What Is The News About:
- Singaporeans were expecting a slowing economy for Singapore since the year 2016. The Singapore economy is mainly affected by rising global uncertainties, increasing interest rates and also uninspiring business and consumer sentiment.
- With businesses not performing well, we see real wage growth decreasing from 5.4% in the year 2015 to 3.6%.
- Year 2016 is the year that sees the most number of companies ending their financial year in RED. The highest in the past 10 years.
What Does It Mean For Singaporeans:
- With Flexible wage system in place, companies can quickly cope with downturns by adjusting wages accordingly to the profitability of the company. This is a system to help keep jobs during downtime, and also to motivate workers to work harder for the company at all times.
- In slowing economy as such, it is important for Singaporeans to understand and exercise flexibility when it comes to wage. In fact, 13.1% of the surveyed Singaporeans took a pay cut.
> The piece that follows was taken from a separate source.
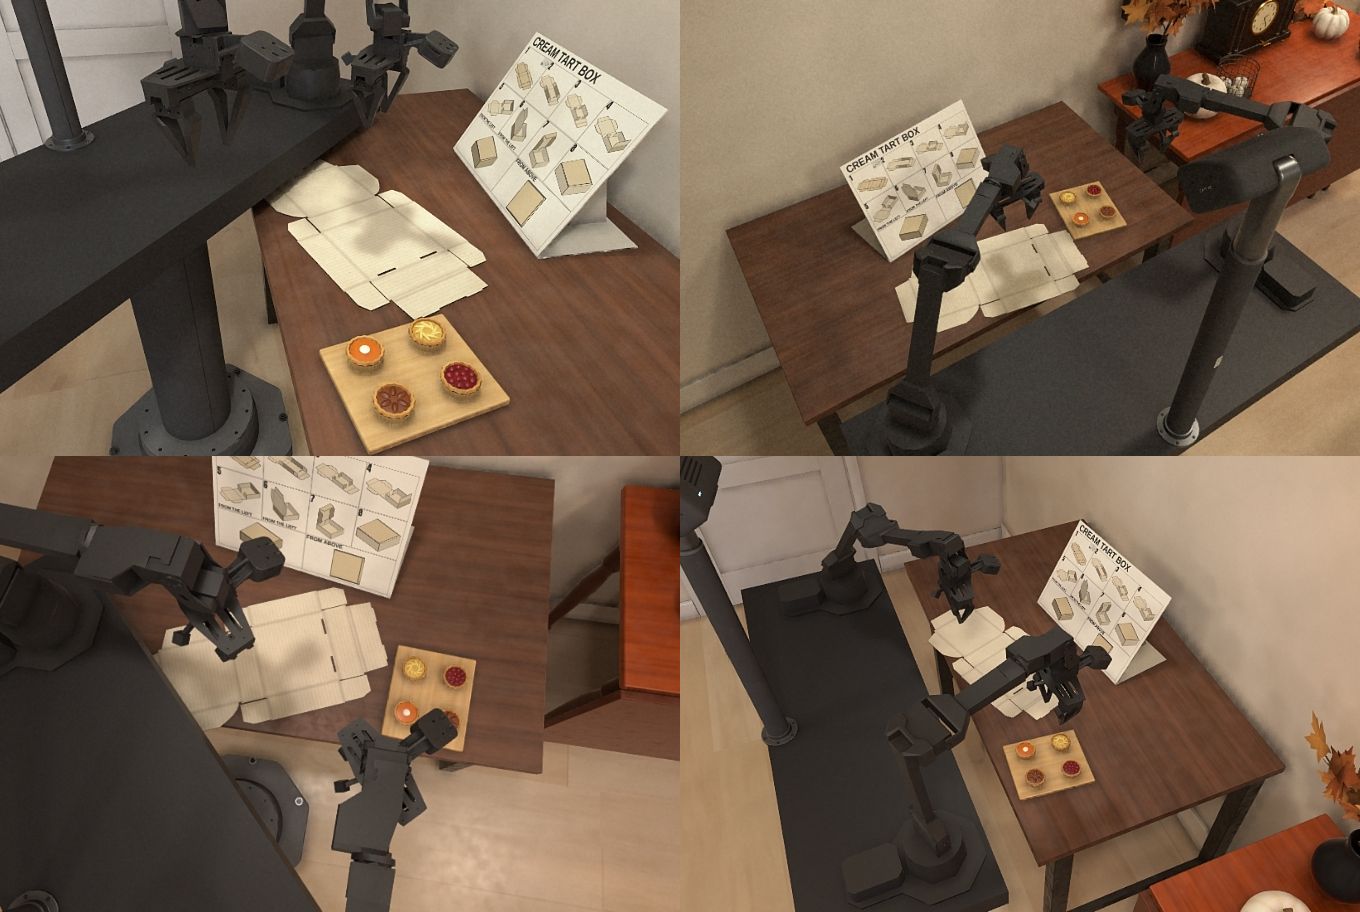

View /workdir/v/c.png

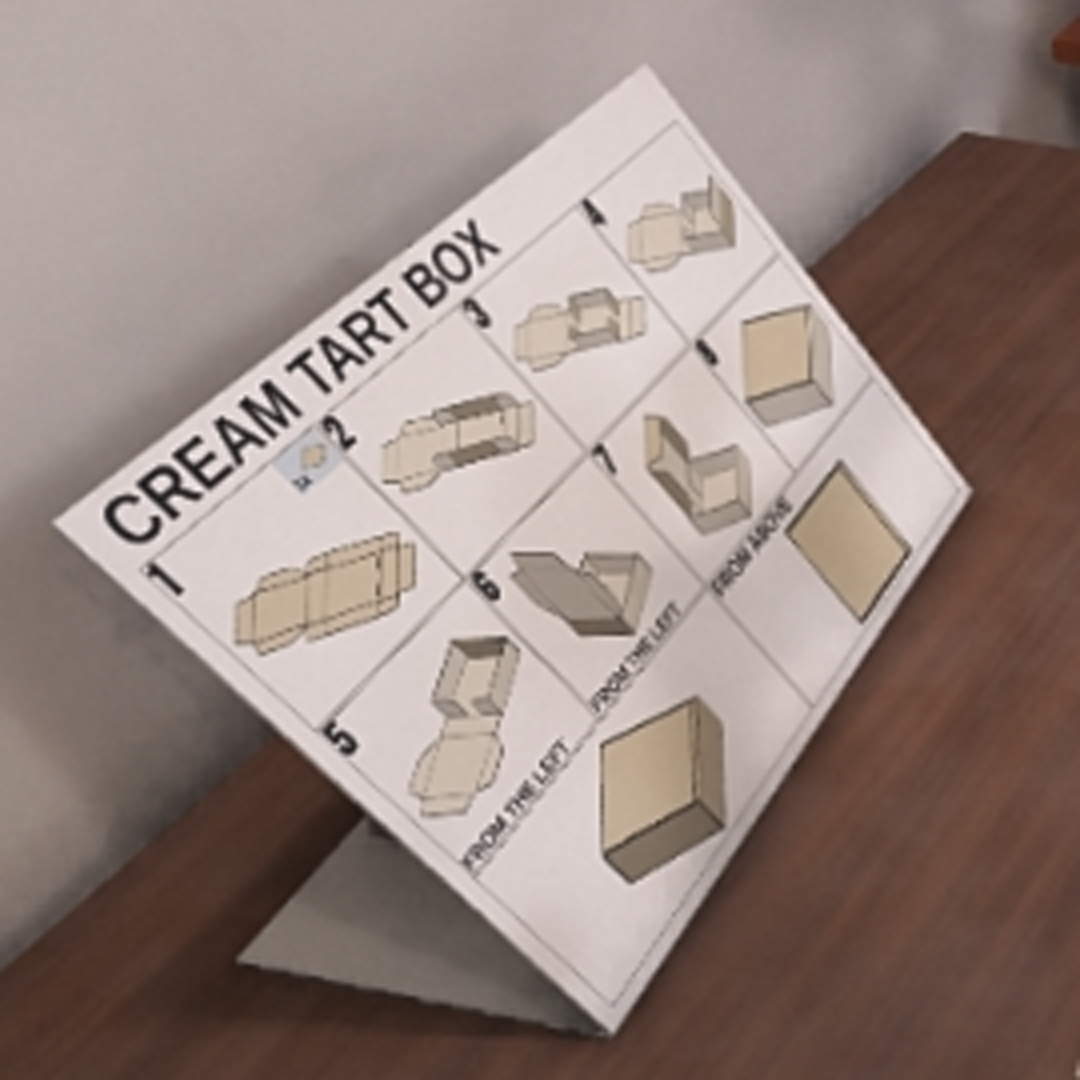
Having a job and constant income beats having none.
- The Singapore’s economy grew only 2% last year, and it is uncertain where Singapore’s economy might be heading this year. Singaporeans may want to prepare for the unexpected by saving up for rainy days. A healthy amount of rainy day fund will be one that can sustain one for 6 months at least.
- With companies letting go of 19,170 workers in 2016, an increase from 15,580 in 2015, the importance of saving up for an emergency fund as soon as possible should not be overlooked.